Books Please ~ That sounds like a wonderful program! None of this would be job-related for me either, so I guess I'm allowed to be a little wishy-washy about my decision. In the meantime, I do still get to sing!

Terri ~ Very true. I have found over the years that as soon as I start directing schooling toward a job, I start hating it. I have a very good job now, and school needs to be kept a hobby or I get cranky. :-)

Teddy Rose ~ I never would use them either, but it would be fun to know I *could*. There's my ego raising its ugly head again! :-) I need to think about it some more, but one thing I know for sure is that you guys will be hearing more about The Teaching Company while I work this out in my little brain.

Thanks for all your comments, everyone! It's good to know there are people I can bounce these thoughts around with!


Susan said...

Well, you certainly have started quite a debate! Which is good, because I think we overrate university education, but at the same time it is useful if you go to study what you want to learn. I know, that sounds boring because we should only go to study what we want anyway! I guess, having a son who has failed a whole year of university, and comparing it to me, when I went back as an adult - I enjoyed myself because I studied literature, and it was what I had always wanted to do even as a child, I wanted to go to university. It was such a surprise when I came out with my English lit degree (and I do not use BA at the end of my name!) to realize that I had lost the joy of reading for pleasure, and I had to reteach myself how to let go of criticizing everything I saw, although I still look to see if there are connections in the book and meanings the author is working with.

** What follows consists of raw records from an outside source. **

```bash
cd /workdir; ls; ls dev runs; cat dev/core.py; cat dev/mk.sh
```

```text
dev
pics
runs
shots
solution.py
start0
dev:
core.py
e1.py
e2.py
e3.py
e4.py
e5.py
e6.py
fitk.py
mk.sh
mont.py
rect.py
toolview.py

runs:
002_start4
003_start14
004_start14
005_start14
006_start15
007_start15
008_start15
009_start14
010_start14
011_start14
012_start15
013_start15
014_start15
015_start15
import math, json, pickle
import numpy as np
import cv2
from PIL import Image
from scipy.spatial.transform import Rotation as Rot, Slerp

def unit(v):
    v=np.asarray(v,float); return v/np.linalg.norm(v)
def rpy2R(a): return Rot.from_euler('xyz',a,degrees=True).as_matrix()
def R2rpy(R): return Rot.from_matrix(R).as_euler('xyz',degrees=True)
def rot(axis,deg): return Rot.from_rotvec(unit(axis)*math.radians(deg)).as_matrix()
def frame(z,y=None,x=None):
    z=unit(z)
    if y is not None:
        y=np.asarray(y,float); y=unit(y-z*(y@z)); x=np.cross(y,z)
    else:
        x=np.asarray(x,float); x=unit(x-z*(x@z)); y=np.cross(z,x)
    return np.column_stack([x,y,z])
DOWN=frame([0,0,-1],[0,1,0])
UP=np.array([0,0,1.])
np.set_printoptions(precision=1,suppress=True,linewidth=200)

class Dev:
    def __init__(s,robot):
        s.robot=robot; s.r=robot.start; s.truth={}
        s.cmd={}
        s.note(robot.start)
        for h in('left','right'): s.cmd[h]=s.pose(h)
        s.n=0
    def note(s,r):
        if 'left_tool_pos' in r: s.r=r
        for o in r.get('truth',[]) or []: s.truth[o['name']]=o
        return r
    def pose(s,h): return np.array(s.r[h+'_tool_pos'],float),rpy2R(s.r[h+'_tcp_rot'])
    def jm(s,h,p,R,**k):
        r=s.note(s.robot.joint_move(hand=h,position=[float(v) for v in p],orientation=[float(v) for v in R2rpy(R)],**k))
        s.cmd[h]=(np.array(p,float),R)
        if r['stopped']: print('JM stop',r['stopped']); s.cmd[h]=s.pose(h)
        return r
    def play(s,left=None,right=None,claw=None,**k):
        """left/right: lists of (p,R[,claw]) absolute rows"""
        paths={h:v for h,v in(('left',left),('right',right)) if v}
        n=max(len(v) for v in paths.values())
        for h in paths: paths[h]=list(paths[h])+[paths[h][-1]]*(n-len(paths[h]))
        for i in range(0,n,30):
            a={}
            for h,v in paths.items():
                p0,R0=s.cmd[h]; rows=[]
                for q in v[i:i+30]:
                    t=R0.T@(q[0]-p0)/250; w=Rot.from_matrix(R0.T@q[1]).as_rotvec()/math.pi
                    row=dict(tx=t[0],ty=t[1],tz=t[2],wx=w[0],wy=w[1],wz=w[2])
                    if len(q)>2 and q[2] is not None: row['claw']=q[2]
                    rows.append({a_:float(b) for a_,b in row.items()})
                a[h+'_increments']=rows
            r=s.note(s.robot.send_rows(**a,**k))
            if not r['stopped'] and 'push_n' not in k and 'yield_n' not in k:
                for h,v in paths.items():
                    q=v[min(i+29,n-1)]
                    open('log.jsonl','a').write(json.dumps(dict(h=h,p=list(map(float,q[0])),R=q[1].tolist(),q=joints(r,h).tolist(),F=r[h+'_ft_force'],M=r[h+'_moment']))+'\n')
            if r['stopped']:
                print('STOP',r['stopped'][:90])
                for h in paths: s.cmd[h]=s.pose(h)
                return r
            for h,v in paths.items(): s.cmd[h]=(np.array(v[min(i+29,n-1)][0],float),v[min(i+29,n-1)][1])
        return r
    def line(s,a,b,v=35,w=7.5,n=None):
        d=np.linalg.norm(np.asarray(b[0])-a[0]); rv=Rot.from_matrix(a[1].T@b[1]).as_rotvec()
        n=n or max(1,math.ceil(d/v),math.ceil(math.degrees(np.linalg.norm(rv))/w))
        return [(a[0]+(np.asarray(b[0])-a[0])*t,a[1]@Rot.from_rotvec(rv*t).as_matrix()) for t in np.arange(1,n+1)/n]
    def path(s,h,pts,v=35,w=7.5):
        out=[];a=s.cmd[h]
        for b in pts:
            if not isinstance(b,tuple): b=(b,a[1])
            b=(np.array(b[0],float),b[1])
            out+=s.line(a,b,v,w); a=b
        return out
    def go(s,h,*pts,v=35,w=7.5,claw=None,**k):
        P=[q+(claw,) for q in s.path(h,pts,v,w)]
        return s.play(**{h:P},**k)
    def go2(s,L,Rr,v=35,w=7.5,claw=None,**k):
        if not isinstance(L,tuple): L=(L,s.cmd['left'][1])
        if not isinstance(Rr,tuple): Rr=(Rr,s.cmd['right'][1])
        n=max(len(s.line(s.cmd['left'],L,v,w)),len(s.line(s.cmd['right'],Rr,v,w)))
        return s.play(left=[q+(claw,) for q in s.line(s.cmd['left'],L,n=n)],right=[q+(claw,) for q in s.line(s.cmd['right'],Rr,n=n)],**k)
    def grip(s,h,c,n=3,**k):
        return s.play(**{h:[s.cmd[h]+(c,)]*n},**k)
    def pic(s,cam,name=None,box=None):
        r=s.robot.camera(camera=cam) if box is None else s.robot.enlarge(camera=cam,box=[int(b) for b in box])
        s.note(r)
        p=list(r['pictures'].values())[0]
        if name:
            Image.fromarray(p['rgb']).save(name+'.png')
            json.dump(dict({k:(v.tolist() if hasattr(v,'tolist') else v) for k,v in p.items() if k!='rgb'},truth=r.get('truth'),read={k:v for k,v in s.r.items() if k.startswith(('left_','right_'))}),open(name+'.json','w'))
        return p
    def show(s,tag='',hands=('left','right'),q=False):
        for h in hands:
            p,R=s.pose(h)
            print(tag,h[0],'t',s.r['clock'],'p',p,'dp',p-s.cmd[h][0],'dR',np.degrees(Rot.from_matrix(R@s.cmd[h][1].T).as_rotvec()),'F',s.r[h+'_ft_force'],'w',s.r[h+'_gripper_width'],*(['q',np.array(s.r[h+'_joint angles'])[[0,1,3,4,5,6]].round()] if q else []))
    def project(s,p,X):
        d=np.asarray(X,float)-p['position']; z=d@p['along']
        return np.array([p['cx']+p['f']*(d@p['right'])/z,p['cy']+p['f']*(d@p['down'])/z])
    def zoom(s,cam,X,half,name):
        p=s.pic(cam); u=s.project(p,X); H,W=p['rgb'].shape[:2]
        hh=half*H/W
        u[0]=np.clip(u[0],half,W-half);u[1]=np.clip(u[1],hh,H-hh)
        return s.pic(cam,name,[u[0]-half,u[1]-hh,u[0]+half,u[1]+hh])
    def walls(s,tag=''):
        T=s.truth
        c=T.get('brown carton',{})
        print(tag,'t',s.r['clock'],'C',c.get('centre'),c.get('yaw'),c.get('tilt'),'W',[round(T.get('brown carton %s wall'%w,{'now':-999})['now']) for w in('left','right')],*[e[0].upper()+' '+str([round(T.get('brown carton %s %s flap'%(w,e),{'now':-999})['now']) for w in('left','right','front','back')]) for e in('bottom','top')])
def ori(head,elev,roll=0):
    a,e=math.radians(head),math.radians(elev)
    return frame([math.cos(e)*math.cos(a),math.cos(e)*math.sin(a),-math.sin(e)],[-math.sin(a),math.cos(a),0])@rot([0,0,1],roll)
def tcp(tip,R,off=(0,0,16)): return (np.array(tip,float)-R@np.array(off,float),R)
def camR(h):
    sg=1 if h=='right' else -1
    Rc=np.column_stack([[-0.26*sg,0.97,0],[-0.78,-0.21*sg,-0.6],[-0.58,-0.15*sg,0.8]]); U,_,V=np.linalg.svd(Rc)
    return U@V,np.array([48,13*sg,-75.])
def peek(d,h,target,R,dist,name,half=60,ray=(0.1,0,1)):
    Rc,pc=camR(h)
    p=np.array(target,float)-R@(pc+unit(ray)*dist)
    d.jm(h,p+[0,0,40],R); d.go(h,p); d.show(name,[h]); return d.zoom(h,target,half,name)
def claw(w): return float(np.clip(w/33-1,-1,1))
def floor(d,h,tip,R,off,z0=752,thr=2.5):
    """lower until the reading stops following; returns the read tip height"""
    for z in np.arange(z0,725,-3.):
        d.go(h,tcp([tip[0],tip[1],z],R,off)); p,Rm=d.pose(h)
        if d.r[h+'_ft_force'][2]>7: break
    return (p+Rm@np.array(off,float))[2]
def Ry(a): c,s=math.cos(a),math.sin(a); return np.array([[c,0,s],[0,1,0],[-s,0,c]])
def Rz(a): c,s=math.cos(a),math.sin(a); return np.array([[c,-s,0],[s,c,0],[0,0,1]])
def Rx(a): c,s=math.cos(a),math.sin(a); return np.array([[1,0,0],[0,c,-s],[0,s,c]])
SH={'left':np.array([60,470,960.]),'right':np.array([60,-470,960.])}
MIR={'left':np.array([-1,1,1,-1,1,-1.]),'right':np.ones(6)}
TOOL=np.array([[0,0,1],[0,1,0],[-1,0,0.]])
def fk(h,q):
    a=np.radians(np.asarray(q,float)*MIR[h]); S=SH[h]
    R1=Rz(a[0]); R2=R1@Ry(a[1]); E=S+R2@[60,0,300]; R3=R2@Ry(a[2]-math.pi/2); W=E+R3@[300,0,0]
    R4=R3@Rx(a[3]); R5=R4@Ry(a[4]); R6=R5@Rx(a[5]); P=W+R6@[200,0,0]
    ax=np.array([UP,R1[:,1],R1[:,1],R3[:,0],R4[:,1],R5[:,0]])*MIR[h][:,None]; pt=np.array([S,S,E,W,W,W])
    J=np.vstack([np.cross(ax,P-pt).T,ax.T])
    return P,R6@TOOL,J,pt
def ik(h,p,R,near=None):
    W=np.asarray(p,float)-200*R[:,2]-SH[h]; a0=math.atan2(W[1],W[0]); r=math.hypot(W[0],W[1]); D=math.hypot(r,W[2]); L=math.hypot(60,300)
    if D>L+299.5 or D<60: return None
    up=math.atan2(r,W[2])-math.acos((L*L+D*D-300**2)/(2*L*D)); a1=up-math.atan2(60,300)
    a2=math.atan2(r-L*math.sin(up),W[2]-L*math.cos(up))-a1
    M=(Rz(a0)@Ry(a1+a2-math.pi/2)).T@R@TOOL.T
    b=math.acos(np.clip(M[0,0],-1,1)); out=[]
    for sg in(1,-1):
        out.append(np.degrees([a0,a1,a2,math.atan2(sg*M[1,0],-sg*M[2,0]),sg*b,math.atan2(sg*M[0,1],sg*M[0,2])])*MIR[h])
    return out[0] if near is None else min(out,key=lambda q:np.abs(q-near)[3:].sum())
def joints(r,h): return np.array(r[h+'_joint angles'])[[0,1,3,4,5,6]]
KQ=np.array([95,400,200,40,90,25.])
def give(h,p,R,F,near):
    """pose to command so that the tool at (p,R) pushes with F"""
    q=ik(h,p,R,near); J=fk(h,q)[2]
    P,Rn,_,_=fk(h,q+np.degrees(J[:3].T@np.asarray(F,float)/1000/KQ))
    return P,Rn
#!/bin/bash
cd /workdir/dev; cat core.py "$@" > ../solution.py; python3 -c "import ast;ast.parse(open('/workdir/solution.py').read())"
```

I think if you really want to go, then take one or two, and see if you like it. But don't think it's necessary to be taken seriously as a reader or writer, because the 'arts' inform more through thinking and reading and viewing (and for doing, for the artists and writers working at the arts!) than any university degree can give.

Anyway, hope this helps a little!

Michele said...

Well, I'm biased because I went back to school last year and am loving it (except for calculus...that still sucks even after all these years).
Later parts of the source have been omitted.